For that you can even math it out, smelter efficiency I've spent time on. Work out your output rate in ticks per handful so you get the full 12 or whatever you're up to, there's going to be some base somewhere in my future where I'm organized enough to run a "current interesting numbers" bus, for instance my boosted smelter cells could do 12 plates per just-over-209 ticks a while ago, so I had the inserters on a 209-tick clock.
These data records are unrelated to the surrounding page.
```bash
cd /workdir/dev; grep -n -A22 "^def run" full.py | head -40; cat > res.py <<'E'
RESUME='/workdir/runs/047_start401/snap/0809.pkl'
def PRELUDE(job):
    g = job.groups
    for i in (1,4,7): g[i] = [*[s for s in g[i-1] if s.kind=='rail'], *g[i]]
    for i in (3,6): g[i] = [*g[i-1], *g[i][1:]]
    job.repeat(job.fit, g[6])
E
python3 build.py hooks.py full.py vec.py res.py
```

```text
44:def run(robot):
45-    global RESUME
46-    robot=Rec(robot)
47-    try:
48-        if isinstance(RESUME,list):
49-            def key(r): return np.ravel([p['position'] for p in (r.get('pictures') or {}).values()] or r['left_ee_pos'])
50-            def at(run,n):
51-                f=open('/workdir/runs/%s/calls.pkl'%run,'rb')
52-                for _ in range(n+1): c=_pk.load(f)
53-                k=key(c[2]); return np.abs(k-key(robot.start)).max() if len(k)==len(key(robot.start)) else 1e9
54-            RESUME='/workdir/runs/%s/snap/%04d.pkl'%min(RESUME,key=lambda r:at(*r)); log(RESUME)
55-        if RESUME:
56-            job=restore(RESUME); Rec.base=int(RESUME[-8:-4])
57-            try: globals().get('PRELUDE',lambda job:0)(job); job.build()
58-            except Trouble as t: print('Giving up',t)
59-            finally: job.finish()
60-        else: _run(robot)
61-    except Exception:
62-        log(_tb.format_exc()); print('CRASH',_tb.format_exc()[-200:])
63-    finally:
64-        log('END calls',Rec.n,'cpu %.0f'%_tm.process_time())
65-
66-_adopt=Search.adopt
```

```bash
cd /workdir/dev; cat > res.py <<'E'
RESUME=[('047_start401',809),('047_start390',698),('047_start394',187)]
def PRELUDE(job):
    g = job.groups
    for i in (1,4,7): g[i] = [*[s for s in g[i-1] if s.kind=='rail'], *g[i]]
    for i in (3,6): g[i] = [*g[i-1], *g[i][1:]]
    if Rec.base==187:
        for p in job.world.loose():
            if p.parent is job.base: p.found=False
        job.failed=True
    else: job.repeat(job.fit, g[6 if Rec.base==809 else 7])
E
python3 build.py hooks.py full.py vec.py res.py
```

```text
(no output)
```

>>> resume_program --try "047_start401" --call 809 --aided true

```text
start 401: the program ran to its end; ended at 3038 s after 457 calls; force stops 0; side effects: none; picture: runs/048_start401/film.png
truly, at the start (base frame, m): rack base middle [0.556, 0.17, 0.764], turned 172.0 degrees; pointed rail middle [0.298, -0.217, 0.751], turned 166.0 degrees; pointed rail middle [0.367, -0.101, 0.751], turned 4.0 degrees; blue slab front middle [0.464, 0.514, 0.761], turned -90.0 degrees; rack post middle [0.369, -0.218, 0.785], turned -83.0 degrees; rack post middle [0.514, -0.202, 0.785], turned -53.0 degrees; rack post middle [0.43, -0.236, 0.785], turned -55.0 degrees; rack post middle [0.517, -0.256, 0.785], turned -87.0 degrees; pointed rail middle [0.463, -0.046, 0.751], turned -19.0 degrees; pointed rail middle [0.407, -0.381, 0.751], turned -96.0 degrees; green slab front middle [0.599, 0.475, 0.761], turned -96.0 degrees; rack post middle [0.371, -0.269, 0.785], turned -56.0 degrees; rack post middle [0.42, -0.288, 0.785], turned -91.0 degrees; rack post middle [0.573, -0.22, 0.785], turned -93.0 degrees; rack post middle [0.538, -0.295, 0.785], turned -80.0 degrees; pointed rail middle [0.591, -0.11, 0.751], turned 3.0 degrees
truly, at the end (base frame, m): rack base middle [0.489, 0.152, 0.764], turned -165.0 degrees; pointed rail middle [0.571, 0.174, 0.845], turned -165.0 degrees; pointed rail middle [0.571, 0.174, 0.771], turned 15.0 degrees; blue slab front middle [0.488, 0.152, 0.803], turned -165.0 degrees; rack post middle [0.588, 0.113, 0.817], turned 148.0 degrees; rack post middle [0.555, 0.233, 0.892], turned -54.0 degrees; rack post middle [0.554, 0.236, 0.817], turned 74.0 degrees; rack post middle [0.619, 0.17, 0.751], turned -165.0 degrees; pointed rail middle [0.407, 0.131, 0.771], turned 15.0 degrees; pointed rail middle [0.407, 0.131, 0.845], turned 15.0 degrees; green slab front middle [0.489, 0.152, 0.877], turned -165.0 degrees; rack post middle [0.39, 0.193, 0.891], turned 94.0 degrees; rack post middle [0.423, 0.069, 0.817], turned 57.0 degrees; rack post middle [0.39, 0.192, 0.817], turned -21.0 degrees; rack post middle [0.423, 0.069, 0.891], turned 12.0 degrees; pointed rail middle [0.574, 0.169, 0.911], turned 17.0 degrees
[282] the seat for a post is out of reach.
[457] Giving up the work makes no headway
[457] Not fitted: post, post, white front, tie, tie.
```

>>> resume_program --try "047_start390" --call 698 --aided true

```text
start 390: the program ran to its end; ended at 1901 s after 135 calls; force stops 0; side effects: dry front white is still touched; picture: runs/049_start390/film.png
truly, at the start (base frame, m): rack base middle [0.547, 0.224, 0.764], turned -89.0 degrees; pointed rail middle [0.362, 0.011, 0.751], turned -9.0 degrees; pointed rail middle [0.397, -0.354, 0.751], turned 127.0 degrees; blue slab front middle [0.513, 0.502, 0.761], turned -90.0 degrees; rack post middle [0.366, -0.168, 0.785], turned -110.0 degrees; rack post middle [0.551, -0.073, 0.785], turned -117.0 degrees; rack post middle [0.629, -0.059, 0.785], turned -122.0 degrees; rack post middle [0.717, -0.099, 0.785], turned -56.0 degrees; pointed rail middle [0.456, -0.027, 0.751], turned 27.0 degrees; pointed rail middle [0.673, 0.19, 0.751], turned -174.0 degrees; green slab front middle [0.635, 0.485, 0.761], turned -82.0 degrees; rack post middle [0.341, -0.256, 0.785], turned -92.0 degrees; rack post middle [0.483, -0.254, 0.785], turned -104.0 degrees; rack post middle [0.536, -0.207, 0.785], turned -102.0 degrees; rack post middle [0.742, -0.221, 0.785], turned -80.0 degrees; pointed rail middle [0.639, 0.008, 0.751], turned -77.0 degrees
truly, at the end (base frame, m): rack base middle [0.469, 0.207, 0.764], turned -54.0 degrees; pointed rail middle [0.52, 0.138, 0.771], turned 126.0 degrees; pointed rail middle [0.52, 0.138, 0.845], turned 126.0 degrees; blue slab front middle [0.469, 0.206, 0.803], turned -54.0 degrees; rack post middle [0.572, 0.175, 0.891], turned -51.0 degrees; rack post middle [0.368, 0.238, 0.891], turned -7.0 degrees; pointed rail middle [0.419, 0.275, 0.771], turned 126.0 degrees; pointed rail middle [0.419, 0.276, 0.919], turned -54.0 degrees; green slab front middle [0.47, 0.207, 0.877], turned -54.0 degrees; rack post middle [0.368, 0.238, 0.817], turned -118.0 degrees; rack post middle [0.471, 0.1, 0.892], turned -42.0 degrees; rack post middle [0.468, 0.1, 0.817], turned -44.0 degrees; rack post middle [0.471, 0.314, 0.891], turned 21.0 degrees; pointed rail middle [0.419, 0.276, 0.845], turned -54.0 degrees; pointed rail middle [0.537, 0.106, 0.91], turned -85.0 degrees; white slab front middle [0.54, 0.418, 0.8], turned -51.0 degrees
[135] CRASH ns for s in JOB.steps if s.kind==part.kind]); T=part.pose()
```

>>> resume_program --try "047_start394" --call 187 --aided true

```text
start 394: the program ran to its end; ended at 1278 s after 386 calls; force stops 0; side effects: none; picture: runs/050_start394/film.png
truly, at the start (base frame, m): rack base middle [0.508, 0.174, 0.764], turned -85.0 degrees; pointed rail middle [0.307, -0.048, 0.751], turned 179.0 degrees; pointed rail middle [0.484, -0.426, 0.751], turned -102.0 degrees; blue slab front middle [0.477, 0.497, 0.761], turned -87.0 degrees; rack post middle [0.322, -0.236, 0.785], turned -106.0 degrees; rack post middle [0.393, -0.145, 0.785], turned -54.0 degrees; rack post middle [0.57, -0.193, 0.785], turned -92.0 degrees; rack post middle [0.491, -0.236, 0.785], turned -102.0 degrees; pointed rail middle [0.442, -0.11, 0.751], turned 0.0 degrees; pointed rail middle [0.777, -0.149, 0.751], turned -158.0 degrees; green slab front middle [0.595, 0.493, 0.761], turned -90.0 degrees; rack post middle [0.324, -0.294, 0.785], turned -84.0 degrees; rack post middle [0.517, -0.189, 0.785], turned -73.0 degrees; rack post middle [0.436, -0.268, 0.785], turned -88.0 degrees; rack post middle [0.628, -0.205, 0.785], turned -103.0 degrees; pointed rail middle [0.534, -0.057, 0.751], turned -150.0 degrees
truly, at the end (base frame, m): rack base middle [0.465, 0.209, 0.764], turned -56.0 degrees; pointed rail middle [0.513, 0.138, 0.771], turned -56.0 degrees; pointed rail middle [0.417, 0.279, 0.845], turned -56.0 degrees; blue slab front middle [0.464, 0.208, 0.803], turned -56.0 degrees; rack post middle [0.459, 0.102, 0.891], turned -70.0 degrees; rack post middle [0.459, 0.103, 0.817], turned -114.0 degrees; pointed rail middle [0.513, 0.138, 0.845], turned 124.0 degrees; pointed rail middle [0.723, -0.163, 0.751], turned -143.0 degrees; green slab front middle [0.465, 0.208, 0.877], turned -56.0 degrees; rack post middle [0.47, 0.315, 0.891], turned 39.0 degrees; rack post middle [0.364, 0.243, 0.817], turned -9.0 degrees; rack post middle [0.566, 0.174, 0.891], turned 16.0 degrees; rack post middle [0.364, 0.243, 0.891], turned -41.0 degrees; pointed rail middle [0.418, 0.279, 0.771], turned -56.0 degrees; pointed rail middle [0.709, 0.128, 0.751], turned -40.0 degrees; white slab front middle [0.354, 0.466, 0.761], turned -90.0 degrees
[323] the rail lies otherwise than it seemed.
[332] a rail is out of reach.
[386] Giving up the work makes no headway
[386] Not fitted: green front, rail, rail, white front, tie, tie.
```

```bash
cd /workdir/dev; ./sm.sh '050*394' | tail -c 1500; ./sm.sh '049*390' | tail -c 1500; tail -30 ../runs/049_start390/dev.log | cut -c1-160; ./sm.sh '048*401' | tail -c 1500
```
There's a cost for holding inserters active with circuitry, unless something's changed dramatically the circuit-controlled buffering only pays off for boosted iron and copper plates, but steel is produced five times slower and the cost of holding the inserters active that long winds up a small net loss, 7% higher total production+delivery cost in one design I recall. For boosted iron/copper smelting, though, clocking pays big.

Another big win you can get with circuitry is for robots, control the counts so all the active requests are for a particular set of short-run deliveries, then all the bots will do those until your circuitry switches them to the next set. Watching robots focus in on just one job, doing countless deliveries per charge instead of them all running all over the pod doing one here, the next one way over there, is amazing.

edit: oh, yeah: for stuff like this where you've got hundreds or thousands of connections to a circuit, signal efficiency pays. Don't run the entire clock cycle out to the inserters so every one of them has to check every change, send just one clean "activate" pulse on the main wire, entities only check circuit conditions when the signal on the wire changes. DaveMcW noticed how important that one was, no surprise there.